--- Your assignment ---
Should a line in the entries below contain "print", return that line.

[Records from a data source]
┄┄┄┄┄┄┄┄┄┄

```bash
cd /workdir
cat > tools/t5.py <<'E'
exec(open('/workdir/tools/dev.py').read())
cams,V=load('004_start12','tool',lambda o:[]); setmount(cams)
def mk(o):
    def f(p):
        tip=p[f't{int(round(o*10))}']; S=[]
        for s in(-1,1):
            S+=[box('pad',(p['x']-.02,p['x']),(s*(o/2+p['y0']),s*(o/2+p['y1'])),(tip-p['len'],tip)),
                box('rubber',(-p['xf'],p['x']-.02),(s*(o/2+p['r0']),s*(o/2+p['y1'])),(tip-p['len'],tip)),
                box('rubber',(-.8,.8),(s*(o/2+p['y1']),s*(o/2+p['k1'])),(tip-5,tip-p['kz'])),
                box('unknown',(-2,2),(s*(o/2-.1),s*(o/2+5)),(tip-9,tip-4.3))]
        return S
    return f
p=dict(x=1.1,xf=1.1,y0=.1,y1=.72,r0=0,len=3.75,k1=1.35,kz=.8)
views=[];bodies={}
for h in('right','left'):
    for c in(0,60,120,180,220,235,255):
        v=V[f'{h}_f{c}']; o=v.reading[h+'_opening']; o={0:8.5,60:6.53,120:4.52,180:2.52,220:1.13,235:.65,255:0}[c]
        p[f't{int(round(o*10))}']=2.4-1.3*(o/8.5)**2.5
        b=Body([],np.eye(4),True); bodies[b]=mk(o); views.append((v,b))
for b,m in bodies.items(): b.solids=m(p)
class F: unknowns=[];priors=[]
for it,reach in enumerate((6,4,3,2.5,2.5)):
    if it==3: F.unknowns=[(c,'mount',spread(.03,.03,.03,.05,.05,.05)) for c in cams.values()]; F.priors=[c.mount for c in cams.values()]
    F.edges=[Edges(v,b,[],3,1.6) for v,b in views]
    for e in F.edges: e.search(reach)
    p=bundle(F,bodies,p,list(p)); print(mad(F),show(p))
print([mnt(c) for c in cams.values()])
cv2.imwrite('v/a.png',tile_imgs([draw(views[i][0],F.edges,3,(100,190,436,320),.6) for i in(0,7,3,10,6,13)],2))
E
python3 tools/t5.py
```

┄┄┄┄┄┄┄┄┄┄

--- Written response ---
    p=bundle(F,bodies,p,list(p)); print(mad(F),show(p))
print([mnt(c) for c in cams.values()])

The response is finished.